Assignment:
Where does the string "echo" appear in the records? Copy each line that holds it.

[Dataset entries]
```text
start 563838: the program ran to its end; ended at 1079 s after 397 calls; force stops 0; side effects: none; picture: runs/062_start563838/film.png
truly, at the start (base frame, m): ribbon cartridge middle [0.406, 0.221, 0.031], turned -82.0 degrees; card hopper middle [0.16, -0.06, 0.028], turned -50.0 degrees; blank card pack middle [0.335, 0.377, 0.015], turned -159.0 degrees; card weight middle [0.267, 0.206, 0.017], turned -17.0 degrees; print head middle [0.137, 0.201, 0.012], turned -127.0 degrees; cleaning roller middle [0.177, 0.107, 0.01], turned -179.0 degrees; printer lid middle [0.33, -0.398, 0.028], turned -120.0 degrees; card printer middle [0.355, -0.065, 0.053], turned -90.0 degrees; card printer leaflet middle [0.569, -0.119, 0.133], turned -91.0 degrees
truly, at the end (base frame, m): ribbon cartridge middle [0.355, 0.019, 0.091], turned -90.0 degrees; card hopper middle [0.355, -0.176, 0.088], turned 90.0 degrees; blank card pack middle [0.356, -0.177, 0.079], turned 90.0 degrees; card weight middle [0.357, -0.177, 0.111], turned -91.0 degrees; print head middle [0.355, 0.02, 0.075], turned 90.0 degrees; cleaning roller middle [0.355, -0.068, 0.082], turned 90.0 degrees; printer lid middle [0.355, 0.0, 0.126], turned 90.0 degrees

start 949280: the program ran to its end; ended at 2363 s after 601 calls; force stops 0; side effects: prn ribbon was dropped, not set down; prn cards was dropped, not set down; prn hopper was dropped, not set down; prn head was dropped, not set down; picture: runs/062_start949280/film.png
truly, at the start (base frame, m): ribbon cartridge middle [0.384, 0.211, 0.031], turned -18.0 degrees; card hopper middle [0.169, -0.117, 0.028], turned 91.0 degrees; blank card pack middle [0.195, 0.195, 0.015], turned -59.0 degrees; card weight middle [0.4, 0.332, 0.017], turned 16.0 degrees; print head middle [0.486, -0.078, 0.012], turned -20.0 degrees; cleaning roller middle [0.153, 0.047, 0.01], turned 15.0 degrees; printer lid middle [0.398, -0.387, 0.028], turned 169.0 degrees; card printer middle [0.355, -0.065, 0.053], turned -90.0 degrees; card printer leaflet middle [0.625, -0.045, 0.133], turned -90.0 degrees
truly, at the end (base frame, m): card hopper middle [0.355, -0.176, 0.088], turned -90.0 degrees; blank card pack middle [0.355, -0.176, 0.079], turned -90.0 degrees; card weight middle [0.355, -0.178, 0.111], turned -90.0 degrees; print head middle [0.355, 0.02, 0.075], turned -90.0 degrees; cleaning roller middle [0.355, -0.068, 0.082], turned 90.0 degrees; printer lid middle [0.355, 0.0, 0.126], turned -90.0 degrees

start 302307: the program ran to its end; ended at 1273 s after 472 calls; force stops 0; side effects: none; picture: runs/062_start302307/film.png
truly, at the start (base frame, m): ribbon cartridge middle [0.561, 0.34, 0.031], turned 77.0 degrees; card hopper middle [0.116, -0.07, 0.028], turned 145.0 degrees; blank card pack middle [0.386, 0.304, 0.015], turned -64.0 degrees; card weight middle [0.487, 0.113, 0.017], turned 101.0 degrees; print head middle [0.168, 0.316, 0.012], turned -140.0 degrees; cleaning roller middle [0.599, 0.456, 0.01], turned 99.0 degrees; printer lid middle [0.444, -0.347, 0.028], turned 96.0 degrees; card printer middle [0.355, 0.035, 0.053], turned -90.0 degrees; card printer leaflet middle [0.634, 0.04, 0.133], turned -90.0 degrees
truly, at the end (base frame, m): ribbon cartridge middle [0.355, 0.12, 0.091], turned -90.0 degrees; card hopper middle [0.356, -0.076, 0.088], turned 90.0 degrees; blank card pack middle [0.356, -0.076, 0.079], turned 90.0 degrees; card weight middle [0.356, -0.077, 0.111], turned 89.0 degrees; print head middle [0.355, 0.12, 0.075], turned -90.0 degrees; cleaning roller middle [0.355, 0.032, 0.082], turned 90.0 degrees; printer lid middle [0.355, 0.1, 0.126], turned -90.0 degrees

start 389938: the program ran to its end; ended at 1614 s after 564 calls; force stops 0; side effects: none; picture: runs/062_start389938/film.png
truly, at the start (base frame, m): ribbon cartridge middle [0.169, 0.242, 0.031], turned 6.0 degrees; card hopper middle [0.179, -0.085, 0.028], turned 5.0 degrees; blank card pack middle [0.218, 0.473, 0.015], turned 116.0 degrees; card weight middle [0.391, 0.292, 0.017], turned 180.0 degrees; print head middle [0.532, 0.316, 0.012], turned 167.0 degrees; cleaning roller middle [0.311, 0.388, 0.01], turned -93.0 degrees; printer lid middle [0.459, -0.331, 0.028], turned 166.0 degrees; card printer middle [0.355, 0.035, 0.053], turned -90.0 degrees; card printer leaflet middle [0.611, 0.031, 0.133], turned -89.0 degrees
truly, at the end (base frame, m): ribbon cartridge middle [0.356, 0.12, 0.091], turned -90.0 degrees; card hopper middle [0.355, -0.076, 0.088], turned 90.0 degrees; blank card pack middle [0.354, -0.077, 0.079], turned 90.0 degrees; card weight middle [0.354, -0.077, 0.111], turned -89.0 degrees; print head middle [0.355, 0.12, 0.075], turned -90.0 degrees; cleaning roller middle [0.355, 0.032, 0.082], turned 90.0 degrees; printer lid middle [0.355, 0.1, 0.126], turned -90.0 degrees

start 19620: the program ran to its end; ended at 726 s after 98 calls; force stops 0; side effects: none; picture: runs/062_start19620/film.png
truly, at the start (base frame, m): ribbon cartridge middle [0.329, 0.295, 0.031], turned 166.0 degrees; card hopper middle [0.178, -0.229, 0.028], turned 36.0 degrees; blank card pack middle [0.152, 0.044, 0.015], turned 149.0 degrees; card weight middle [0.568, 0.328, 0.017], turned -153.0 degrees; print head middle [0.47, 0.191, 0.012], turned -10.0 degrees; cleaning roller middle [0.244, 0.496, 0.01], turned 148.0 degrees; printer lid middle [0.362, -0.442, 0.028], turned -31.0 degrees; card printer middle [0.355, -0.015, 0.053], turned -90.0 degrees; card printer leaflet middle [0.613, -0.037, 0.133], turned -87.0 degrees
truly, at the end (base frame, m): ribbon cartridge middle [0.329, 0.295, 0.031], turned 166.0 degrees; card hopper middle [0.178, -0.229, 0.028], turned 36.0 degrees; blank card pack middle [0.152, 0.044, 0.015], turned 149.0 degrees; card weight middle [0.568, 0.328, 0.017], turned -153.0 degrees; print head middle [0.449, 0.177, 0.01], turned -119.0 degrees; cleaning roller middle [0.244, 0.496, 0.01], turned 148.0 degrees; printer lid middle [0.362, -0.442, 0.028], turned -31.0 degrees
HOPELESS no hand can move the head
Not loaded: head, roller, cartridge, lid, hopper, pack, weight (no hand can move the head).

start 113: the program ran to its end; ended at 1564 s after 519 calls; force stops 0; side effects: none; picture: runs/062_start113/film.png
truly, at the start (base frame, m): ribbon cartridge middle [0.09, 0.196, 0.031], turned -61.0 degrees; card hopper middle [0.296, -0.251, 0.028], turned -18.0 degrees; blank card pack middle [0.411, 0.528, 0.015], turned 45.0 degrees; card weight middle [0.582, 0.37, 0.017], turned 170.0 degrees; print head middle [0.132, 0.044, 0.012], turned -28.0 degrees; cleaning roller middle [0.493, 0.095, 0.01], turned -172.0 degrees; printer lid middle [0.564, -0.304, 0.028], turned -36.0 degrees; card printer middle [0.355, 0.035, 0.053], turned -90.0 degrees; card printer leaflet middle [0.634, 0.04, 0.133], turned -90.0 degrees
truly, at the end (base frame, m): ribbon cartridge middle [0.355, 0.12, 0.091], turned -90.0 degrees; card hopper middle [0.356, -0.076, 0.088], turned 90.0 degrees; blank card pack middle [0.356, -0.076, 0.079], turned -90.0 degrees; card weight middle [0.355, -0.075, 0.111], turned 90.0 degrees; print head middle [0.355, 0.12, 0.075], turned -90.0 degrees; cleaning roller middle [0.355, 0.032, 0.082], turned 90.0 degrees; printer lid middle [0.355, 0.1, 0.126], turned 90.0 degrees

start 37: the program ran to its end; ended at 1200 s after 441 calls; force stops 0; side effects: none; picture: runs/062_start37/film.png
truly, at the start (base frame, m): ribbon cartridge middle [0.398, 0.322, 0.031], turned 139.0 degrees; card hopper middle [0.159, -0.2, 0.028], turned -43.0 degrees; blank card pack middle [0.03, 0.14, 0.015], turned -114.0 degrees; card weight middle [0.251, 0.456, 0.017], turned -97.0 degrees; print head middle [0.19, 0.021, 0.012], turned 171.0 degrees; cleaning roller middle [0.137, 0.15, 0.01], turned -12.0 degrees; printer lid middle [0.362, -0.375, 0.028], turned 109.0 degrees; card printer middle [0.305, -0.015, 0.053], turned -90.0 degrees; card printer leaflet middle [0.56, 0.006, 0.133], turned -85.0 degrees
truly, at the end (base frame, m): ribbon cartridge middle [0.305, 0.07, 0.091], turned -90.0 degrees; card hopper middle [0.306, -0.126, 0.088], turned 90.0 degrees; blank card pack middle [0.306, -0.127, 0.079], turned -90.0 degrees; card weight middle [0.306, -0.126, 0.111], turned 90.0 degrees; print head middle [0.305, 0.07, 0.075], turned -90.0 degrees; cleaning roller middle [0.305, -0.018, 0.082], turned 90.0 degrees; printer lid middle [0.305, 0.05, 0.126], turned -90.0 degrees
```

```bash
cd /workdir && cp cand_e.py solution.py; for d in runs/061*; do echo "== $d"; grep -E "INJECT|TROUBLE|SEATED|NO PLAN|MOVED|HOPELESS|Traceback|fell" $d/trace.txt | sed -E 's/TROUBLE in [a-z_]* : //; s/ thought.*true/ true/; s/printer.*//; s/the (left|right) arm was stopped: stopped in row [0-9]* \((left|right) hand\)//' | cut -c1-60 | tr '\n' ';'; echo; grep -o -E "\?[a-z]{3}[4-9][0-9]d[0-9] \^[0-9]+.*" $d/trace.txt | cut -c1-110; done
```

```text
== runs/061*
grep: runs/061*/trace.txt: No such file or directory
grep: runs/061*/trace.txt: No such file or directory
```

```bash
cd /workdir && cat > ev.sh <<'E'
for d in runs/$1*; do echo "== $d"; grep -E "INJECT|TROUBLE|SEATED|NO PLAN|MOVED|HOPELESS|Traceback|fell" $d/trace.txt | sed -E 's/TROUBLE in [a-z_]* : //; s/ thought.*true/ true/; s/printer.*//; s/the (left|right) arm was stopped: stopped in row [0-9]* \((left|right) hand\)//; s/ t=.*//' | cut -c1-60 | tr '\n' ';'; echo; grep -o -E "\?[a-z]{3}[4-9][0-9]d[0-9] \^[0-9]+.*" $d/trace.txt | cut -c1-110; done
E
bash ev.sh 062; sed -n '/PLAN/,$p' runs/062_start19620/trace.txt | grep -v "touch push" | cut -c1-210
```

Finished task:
cd /workdir && cp cand_e.py solution.py; for d in runs/061*; do echo "== $d"; grep -E "INJECT|TROUBLE|SEATED|NO PLAN|MOVED|HOPELESS|Traceback|fell" $d/trace.txt | sed -E 's/TROUBLE in [a-z_]* : //; s/ thought.*true/ true/; s/printer.*//; s/the (left|right) arm was stopped: stopped in row [0-9]* \((left|right) hand\)//' | cut -c1-60 | tr '\n' ';'; echo; grep -o -E "\?[a-z]{3}[4-9][0-9]d[0-9] \^[0-9]+.*" $d/trace.txt | cut -c1-110; done
for d in runs/$1*; do echo "== $d"; grep -E "INJECT|TROUBLE|SEATED|NO PLAN|MOVED|HOPELESS|Traceback|fell" $d/trace.txt | sed -E 's/TROUBLE in [a-z_]* : //; s/ thought.*true/ true/; s/printer.*//; s/the (left|right) arm was stopped: stopped in row [0-9]* \((left|right) hand\)//; s/ t=.*//' | cut -c1-60 | tr '\n' ';'; echo; grep -o -E "\?[a-z]{3}[4-9][0-9]d[0-9] \^[0-9]+.*" $d/trace.txt | cut -c1-110; done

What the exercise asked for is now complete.